Notices and other communications to the Lenders hereunder may be delivered or furnished by
electronic communication (including e-mail and Internet or intranet websites) pursuant to
procedures approved by the Administrative Agent; provided that the foregoing shall
not apply to notices to any Lender pursuant to subsection 2.1 if such Lender has notified the Administrative Agent that it
is incapable of receiving notices under such subsection by electronic communication. The
Administrative Agent or the Company may, in its discretion, agree to accept notices and other
communications to it hereunder by electronic communications pursuant to procedures approved by it;
provided that approval of such procedures may be limited to particular notices or communications.
Unless the Administrative Agent otherwise prescribes, (i) notices and other communications sent to
an e-mail address shall be deemed received upon the sender’s receipt of an acknowledgment from the
intended recipient (such as by the “return receipt requested” function, as available, return e-mail
or other written acknowledgment); provided that if such notice or other
communication is not sent during the normal business hours of the recipient, such notice or
communication shall be deemed to have been sent at the opening of business on the next business day
for the recipient, and (ii) notices or communications posted to an Internet or intranet website
shall be deemed received upon the deemed receipt by the intended recipient at its e-mail address as
described in the foregoing clause (i) of notification that such notice or communication is
available and identifying the website address therefor.
C. Change of Address, Etc.
Any party hereto may change its address or facsimile number for notices and other
communications hereunder by notice to the other parties hereto.
9.8 Survival of Representations, Warranties and Agreements.
A. All representations, warranties and agreements made herein shall survive the execution and
delivery of this Agreement and the making of the Term Loans hereunder.
B. Notwithstanding anything in this Agreement or implied by law to the contrary, the
agreements of the Company set forth in subsections 2.7, 9.2 and 9.3 and the agreements of the
Lenders set forth in subsections 8.4, 9.3, 9.4 and 9.18 shall survive the payment of the Term Loans
and the termination of this Agreement.
9.9 Failure or Indulgence Not Waiver; Remedies Cumulative.

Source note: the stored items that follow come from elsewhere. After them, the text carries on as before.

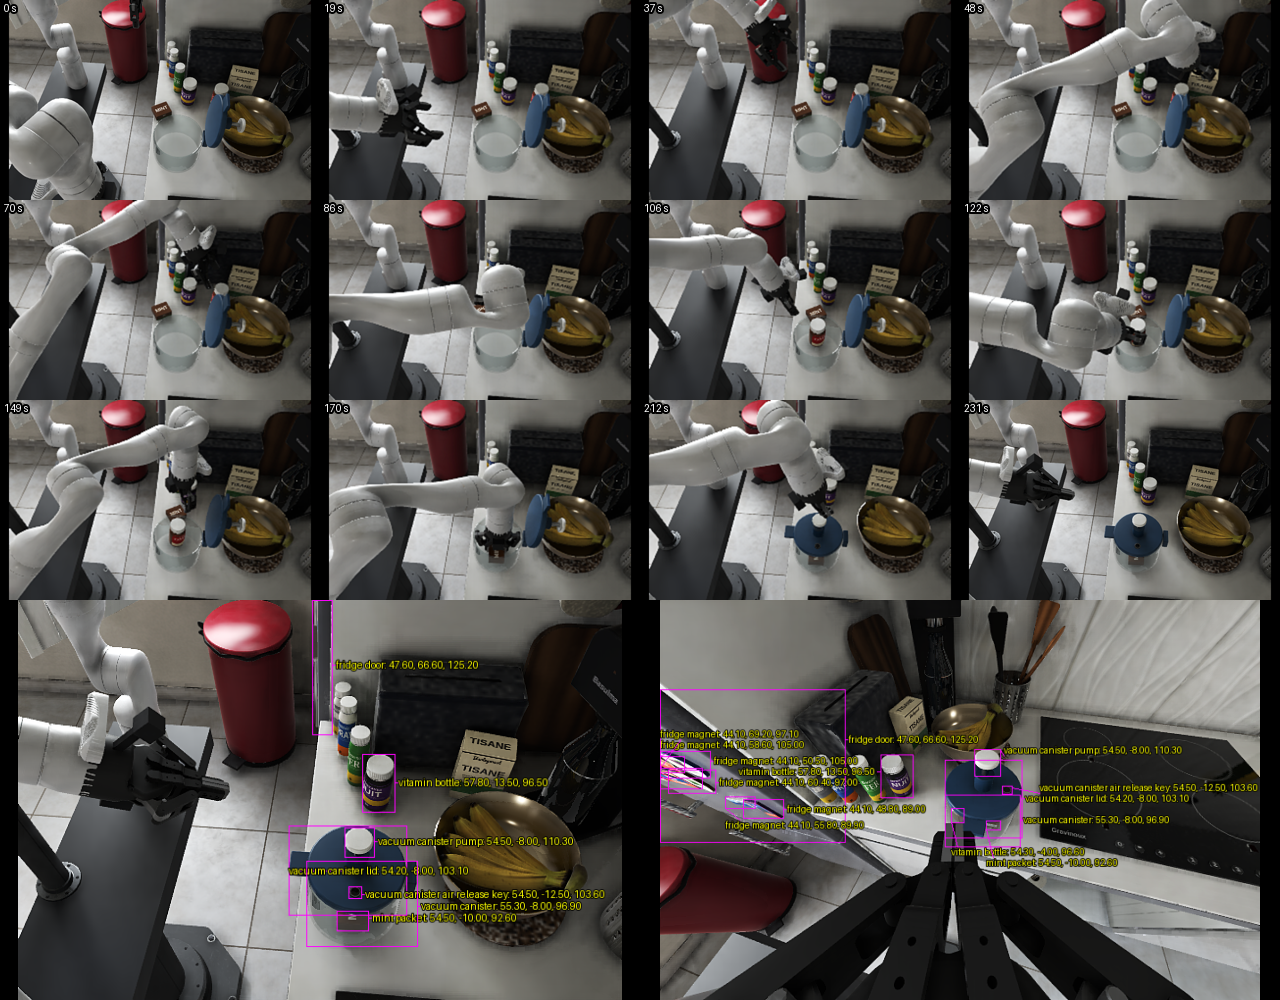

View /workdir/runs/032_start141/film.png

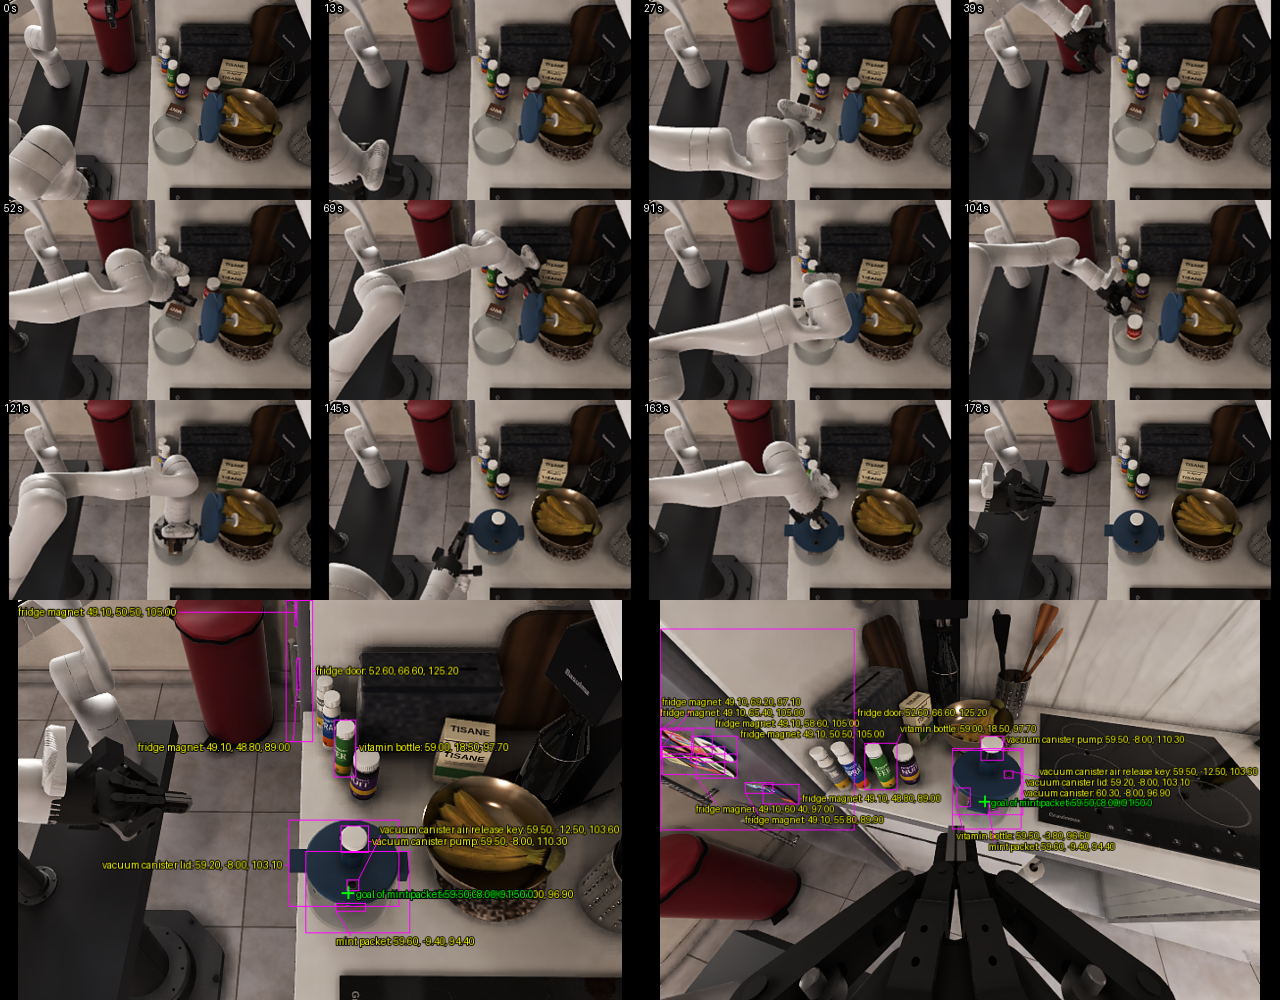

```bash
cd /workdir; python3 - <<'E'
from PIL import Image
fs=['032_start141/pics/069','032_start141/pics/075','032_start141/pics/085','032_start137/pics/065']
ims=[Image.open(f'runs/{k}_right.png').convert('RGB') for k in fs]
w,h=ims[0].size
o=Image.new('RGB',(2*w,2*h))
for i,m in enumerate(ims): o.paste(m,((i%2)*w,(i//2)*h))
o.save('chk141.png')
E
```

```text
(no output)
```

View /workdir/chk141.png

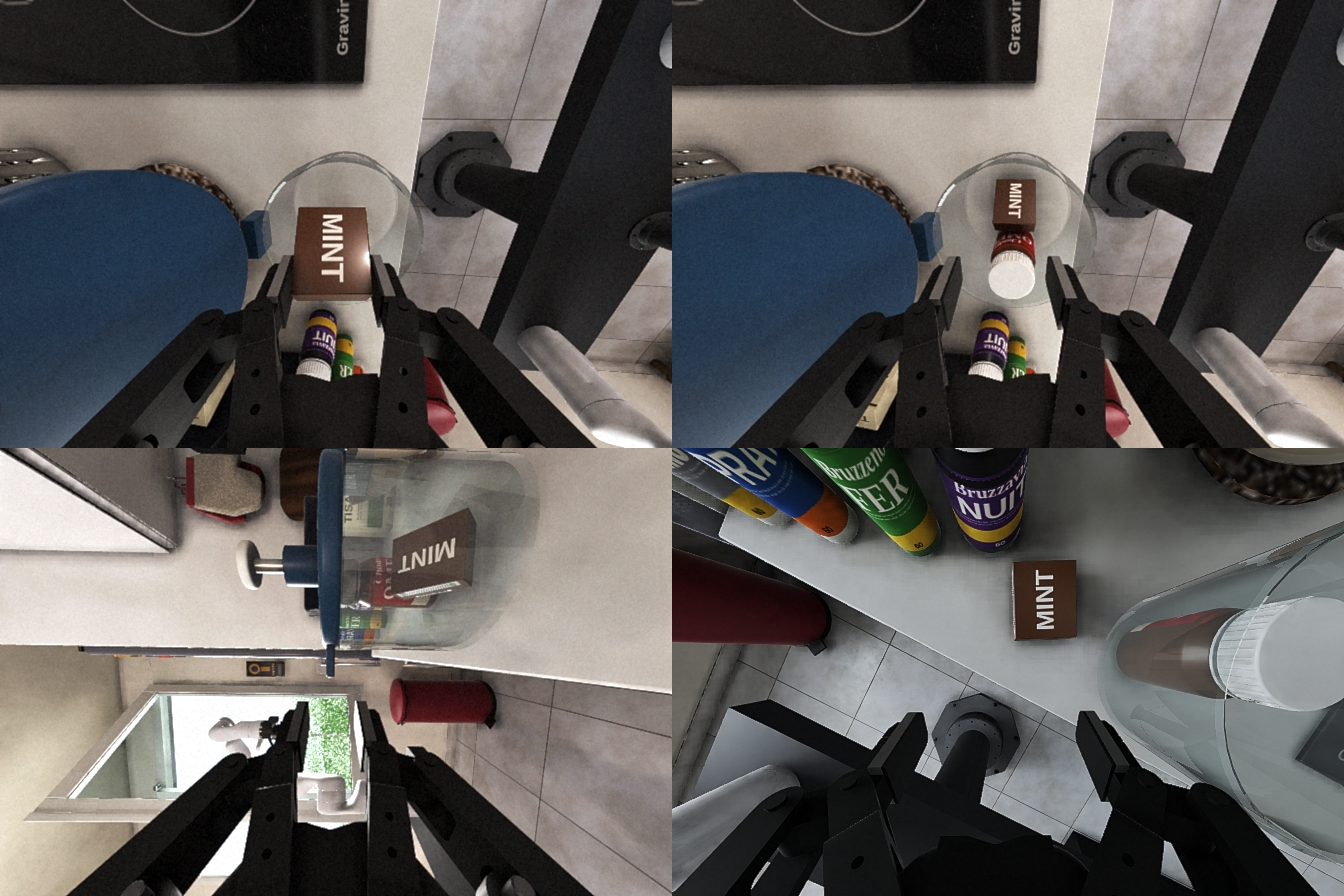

No failure or delay on the part of any Agent or any Lender in the exercise of any power, right
or privilege hereunder or under any other Loan Document shall impair such power, right or privilege
or be construed to be a waiver of any default or acquiescence therein, nor shall any single or
partial exercise of any such power, right or privilege preclude other or further exercise thereof
or of any other power, right or privilege. All rights and remedies existing under this Agreement
and the other Loan Documents are cumulative to, and not exclusive of, any rights or remedies
otherwise available.
9.10 Marshalling; Payments Set Aside.
Neither any Agent nor any Lender shall be under any obligation to marshal any assets in favor
of the Company, any other Loan Party or any other party or against or in payment of any or all of
the Obligations. To the extent that the Company or any other Loan Party makes a payment or payments
to the Administrative Agent or the Lenders (or to the Administrative Agent for the benefit of the
Lenders), or any Agent or the Lenders enforce any security interests or exercise their rights of
setoff, and such payment or payments or the proceeds of such enforcement or setoff or any part
thereof are subsequently invalidated, declared to be fraudulent or preferential, set aside and/or
required to be repaid to a trustee, receiver or any other party under any bankruptcy law, any other
state or federal law, common law or any equitable cause, then, to the extent of such recovery, the
obligation or part thereof originally intended to be satisfied, and all Liens, rights and remedies
therefor or related thereto, shall be revived and continued
in full force and effect as if such payment or payments had not been made or such enforcement
or setoff had not occurred.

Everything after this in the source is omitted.